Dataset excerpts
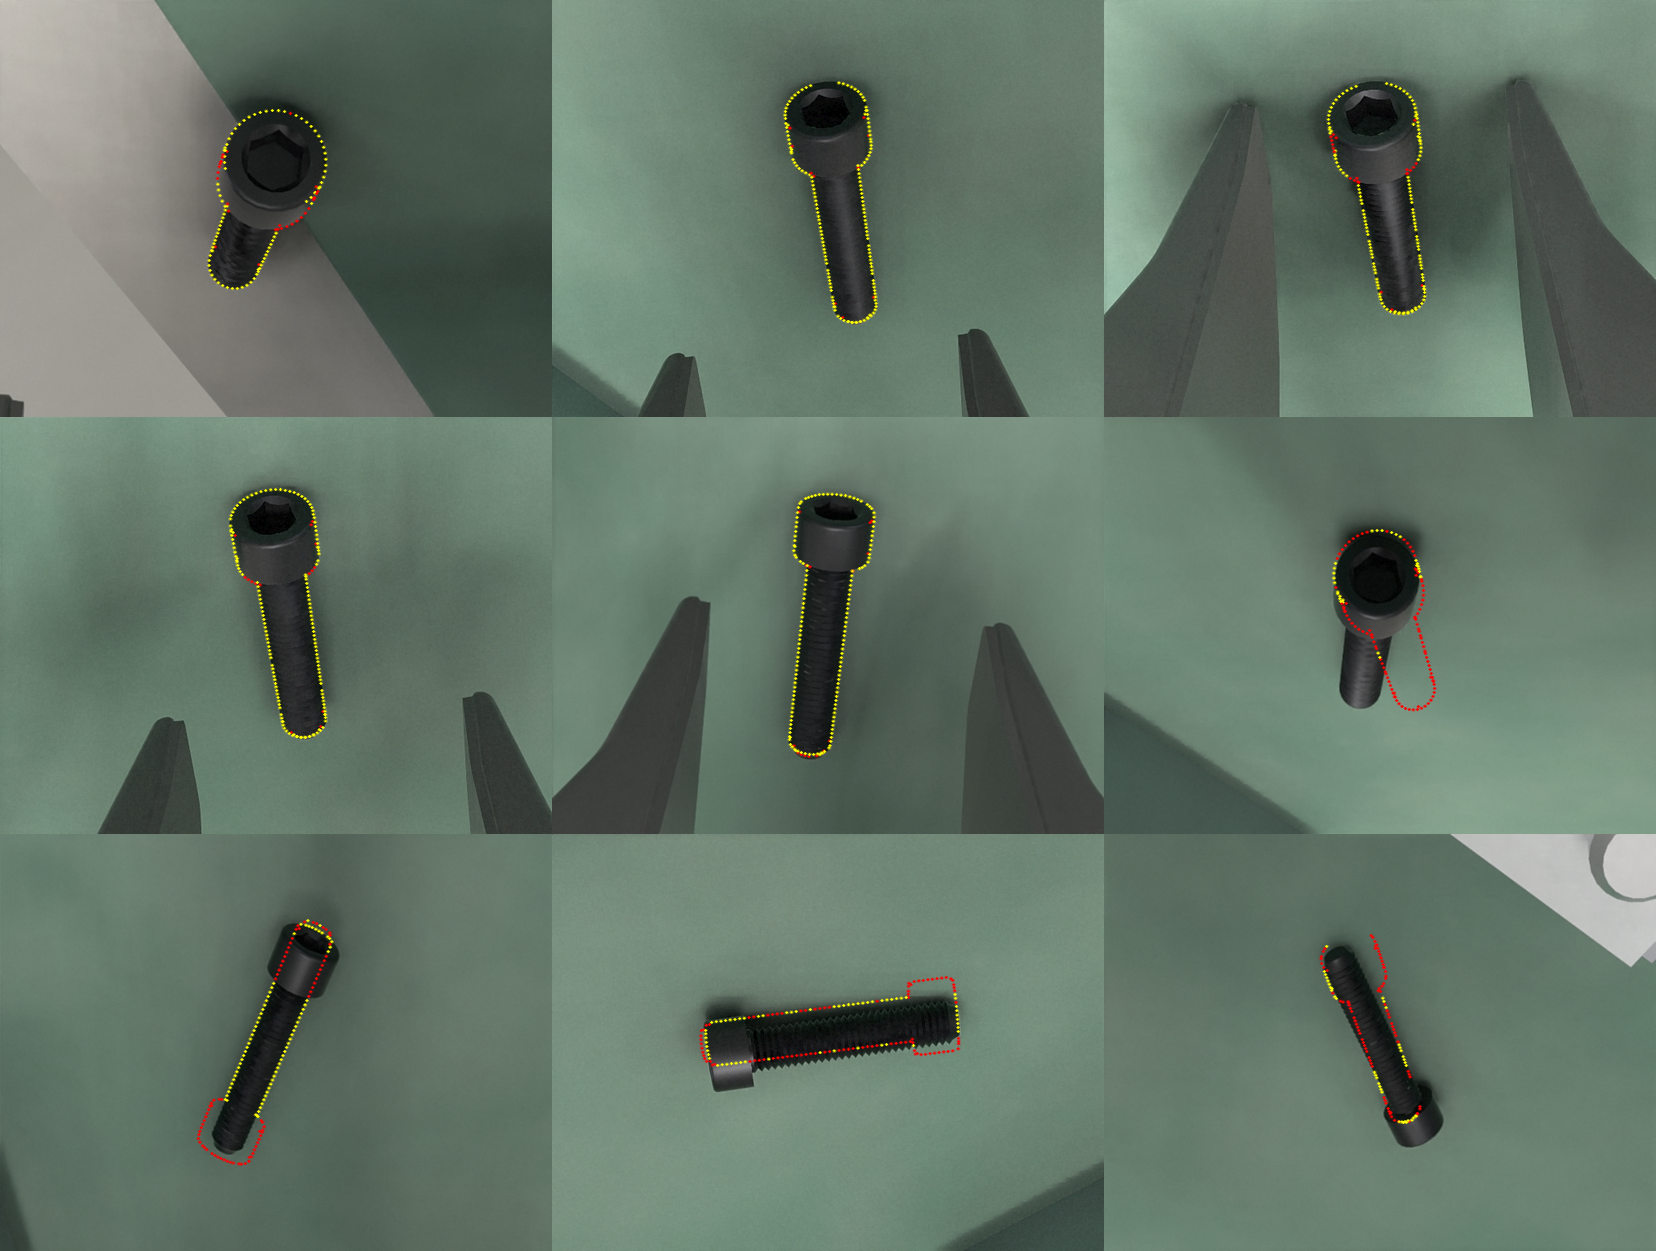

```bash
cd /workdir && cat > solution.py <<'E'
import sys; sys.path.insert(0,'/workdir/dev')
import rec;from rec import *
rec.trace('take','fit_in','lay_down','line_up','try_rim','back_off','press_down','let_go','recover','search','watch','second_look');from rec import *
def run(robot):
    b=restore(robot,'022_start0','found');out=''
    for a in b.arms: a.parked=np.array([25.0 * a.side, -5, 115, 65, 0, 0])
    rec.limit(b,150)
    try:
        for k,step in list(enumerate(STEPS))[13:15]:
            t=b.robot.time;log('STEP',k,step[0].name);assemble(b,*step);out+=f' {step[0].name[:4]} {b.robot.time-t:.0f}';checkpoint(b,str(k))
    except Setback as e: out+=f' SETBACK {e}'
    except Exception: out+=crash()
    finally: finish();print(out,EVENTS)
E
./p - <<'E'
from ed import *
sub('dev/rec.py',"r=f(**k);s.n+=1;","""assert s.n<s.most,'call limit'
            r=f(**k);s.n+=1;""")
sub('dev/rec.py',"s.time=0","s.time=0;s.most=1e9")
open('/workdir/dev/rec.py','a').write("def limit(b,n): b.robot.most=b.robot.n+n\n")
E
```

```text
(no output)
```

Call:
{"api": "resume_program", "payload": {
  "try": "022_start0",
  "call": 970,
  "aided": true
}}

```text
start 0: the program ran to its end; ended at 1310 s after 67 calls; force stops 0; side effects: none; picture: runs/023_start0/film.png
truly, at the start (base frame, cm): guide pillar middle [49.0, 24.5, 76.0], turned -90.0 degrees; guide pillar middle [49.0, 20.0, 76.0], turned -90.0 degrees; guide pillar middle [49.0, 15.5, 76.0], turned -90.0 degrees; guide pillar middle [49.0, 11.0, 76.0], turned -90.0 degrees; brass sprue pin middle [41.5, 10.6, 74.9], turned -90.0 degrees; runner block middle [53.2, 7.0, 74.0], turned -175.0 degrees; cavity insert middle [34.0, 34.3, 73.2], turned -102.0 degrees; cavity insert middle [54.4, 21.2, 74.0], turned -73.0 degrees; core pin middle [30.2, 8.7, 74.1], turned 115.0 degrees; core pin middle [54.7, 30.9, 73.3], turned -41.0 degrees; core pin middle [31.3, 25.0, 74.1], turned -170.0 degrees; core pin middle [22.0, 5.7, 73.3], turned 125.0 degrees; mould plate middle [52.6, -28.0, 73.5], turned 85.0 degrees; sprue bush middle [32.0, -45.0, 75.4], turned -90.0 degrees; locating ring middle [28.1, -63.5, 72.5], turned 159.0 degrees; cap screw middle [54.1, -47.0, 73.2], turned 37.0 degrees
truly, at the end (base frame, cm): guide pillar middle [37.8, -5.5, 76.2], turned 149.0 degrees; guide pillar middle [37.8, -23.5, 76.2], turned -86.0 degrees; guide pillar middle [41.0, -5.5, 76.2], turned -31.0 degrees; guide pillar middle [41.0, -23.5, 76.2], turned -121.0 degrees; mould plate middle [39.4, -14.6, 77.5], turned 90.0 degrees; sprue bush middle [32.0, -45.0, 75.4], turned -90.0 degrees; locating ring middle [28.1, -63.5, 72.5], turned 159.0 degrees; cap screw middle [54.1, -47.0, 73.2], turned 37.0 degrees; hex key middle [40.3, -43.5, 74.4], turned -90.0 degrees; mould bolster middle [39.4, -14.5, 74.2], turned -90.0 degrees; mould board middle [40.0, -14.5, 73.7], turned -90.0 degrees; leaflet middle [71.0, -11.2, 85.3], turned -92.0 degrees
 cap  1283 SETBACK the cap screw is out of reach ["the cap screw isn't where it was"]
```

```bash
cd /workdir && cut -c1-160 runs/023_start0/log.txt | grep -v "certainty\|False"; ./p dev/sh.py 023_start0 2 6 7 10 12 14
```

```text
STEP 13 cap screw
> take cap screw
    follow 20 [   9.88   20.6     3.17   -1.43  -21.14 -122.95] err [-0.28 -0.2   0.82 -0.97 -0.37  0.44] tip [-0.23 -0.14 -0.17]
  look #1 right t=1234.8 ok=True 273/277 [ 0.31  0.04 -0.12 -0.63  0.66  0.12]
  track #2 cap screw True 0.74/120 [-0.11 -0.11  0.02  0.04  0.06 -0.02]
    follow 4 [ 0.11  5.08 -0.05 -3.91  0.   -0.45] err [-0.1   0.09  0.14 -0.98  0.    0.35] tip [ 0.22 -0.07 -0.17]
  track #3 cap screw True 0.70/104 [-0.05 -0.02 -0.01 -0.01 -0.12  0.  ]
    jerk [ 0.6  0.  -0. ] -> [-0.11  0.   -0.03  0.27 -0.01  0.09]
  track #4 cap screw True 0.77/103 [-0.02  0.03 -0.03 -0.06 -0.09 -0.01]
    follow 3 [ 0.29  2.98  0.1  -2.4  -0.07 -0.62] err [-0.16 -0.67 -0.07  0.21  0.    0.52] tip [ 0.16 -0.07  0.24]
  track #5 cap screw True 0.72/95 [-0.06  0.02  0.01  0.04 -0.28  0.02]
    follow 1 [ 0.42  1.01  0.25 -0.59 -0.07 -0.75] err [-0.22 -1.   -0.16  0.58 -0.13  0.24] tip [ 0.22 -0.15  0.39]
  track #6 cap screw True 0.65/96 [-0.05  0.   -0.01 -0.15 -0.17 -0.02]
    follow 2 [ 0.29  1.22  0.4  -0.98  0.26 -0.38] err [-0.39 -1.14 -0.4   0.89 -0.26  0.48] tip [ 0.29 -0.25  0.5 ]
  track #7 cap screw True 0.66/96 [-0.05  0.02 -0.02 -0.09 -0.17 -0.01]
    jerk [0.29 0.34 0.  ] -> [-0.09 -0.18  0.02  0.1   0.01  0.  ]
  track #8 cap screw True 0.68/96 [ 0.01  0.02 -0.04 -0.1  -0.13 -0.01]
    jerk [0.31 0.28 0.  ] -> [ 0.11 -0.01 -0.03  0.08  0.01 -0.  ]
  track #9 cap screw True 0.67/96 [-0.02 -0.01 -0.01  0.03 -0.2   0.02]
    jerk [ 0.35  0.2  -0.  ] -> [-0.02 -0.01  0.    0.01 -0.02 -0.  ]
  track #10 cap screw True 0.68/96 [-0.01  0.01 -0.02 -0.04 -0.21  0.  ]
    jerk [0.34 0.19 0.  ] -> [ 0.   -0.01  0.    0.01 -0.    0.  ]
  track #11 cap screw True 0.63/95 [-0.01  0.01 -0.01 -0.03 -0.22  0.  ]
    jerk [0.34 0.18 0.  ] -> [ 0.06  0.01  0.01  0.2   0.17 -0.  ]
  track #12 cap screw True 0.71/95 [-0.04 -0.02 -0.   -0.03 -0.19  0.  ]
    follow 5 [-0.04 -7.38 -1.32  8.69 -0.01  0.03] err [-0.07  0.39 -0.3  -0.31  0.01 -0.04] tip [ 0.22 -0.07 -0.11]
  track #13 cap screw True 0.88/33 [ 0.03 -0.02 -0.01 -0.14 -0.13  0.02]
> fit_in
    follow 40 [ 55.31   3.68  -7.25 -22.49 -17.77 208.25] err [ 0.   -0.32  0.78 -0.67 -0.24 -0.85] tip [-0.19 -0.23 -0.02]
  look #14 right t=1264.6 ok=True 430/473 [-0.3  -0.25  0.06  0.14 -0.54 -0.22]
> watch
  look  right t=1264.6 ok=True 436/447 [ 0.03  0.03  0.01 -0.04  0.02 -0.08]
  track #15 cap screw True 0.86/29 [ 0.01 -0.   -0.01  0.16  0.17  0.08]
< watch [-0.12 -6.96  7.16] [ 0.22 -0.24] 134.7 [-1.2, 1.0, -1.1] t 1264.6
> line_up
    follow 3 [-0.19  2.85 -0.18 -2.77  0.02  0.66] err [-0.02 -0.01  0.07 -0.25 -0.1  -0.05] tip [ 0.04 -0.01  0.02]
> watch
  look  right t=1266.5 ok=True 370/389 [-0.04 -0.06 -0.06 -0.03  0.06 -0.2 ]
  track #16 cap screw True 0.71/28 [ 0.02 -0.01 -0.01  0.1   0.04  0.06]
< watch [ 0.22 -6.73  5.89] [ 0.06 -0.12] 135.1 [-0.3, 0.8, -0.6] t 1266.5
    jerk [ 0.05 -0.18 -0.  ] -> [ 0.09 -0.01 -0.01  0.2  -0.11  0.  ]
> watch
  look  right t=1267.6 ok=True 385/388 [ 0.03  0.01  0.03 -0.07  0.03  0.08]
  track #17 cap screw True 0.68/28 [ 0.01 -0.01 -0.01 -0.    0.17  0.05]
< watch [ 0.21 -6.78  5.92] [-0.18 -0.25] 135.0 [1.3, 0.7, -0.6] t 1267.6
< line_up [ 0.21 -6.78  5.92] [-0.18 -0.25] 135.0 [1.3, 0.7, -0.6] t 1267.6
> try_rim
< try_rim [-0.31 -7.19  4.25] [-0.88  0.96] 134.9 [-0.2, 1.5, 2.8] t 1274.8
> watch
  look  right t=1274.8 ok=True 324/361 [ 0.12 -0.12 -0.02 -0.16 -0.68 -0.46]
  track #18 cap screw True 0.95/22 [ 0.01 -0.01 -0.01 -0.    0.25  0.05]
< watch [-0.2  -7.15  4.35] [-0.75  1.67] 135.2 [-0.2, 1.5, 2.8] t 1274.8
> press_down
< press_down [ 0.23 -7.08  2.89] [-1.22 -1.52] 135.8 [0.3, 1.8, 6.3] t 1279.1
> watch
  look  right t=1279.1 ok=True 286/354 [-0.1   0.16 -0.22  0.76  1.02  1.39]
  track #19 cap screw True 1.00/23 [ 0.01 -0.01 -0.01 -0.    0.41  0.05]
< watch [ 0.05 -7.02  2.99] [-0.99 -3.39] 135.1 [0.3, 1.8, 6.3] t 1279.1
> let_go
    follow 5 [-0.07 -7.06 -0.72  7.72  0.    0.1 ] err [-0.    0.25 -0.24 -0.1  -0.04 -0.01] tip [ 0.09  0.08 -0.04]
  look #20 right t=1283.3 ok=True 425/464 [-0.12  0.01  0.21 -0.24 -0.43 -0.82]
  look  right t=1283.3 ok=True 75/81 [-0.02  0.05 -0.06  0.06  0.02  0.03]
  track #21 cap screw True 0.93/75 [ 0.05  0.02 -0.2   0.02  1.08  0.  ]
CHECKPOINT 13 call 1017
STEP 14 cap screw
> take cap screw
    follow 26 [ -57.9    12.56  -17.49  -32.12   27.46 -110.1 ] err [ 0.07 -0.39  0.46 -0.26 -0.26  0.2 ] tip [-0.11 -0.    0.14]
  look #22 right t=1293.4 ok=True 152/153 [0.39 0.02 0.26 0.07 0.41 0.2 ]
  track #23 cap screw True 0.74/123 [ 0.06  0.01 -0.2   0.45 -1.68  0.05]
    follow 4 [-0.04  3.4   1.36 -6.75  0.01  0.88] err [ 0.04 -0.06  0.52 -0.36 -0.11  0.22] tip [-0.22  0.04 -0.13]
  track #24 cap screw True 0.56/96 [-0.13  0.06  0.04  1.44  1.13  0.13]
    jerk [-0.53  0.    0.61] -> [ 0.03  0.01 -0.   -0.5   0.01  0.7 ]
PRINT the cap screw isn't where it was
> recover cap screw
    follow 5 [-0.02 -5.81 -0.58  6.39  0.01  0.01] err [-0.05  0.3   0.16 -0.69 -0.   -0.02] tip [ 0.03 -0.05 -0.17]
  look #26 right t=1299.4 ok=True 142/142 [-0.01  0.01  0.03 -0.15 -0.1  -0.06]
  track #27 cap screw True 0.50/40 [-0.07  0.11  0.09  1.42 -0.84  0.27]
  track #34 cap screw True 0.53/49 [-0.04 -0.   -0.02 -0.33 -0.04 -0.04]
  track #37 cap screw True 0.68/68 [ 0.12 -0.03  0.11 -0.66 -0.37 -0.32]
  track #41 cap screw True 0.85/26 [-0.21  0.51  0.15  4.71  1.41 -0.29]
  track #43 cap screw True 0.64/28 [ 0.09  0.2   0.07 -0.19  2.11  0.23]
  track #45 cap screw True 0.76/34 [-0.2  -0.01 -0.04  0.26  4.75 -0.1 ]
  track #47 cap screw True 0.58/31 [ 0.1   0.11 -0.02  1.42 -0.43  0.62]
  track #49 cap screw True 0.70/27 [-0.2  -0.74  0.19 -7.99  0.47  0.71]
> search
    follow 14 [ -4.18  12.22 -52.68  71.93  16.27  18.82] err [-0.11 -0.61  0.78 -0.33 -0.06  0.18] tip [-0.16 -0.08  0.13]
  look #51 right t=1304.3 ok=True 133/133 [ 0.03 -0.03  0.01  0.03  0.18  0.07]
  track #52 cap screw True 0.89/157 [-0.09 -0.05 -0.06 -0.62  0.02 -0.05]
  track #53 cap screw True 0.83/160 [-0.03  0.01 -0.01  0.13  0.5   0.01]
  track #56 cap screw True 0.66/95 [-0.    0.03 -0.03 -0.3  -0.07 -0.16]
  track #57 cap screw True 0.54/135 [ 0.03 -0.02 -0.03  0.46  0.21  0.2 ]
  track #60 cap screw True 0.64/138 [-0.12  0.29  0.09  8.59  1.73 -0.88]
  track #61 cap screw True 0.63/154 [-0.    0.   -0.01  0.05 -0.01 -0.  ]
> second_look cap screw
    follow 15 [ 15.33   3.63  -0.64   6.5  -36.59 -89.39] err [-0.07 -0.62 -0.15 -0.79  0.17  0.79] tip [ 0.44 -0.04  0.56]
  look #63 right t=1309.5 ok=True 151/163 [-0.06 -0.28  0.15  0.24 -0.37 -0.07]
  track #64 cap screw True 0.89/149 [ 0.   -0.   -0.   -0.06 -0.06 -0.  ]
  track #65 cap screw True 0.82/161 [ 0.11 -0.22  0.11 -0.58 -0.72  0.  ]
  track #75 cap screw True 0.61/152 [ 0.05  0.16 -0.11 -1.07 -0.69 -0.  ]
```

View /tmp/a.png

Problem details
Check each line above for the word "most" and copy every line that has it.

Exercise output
sub('dev/rec.py',"r=f(**k);s.n+=1;","""assert s.n<s.most,'call limit'
sub('dev/rec.py',"s.time=0","s.time=0;s.most=1e9")
open('/workdir/dev/rec.py','a').write("def limit(b,n): b.robot.most=b.robot.n+n\n")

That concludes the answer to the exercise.